本田:そうですね。むしろ自分のほうが「もったいないので一度にまとめて録りませんか?」と提案したぐらいなんですけど、「少しずつの録音でもOKなので、ユーザーにとって良いものを制作していきましょう」という返答があったんです。普通は生演奏で録るにしてもトップノートや弦だけということが少なくないんですが、『プリコネR』ではブラスから木管までほとんど生で録ってますし。これは極端な例ですが、川口(千里)さんにドラムをお願いしたときは、1曲だけ叩いていただいて終わりということもありました(笑)。本当はもっと叩いてほしかったんですけど、そのときの録音はしっとりした曲ばかりだったので、ドラムの出番がなかったんです。

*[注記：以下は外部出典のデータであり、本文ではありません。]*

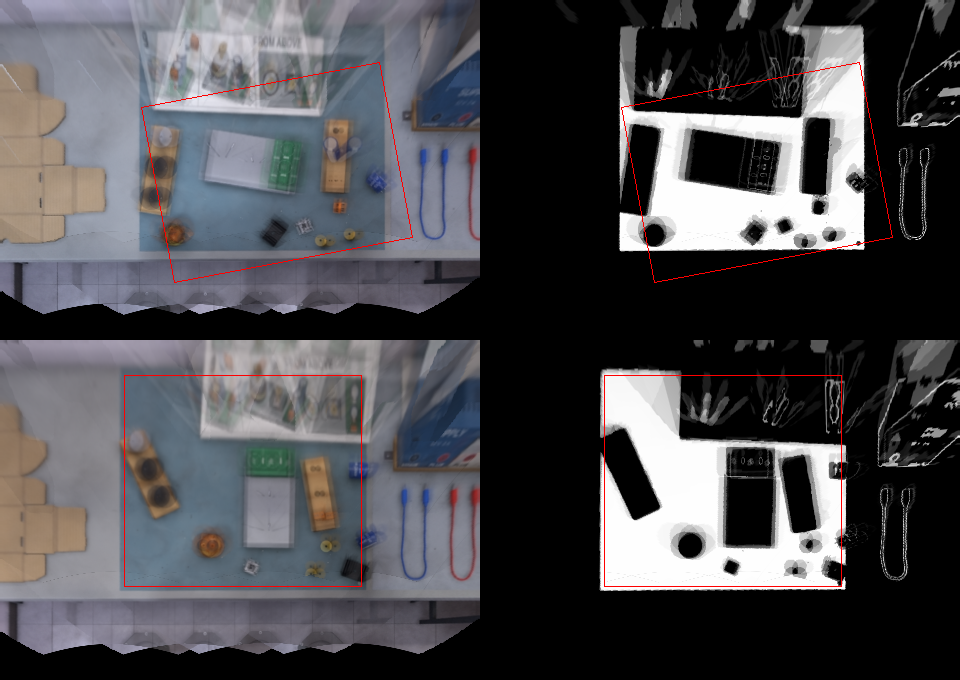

ーーちなみに、Cygamesでは『神撃のバハムート』や『グランブルーファンタジー』など、『プリコネR』と同様にファンタジー世界を舞台にした作品を多数展開していますが、それらの音楽とはどのように差別化を図っていますか?
本田:『プリコネR』の登場キャラは、ティーンズとか年齢層が低めの子がメインの作品なので、楽曲も重くなりすぎないように、ポジティブさであったりほのぼのでありつつ活発的な感じを意識しています。怖い雰囲気だったり難解な曲はなるべく少なくして、主題歌のモチーフもふんだんに活用してユーザーに親しみやすくしています。弊社のほかのファンタジー作品とは違う方向性の音楽にすることがコンセプトのひとつではあるのですが、もう曲数が150曲近いので、さすがにそろそろちょっと被る曲も出てきそうなのですが(笑)。
ーー『プリコネR』はジャンル名を“アニメRPG”と銘打っているとおり、ゲーム中に本格的なアニメーションが挿入されることが特色のひとつになります。そういったスタイルならではの音楽的な取り組みはありますか?
本田:いくつかのアニメーションでは、フィルムスコアリングという手法を使って、アニメの絵に合わせて音楽を制作しています。ただ、さすがにすべてその手法で制作するわけにもいかず、本当にごく一部になるのですが。
ーーフィルムスコアリングでの制作となると、かなりの経験やノウハウを持っていないと難しそうですね。
本田:僕が以前に関わっていた『メタルギア』シリーズはほとんどフィルムスコアリングで音楽を制作していたので、そのときに専門の方にいろいろと教わったんです。オープニングのアニメでペコリーヌが滝で身体を洗ってるセクシーなシーンがあるのですが、それに対して特に指示がなかったので、そこにどういう音楽をつければいいのかすごく苦労しました(笑)。
ーーほかに『プリコネR』の音楽全体に通底するコンセプトはありますか?
本田:これはゲームの世界観とも関係するのですが、田中(公平)先生に作っていただいたメインテーマ(「Lost Princess」)を主軸とし、これでもかと主題歌に寄せて制作しているんです。おこがましいですが、どの曲を聞いても「あ、田中先生が作ったんだ」と思ってもらえるように、世界観を統一しています。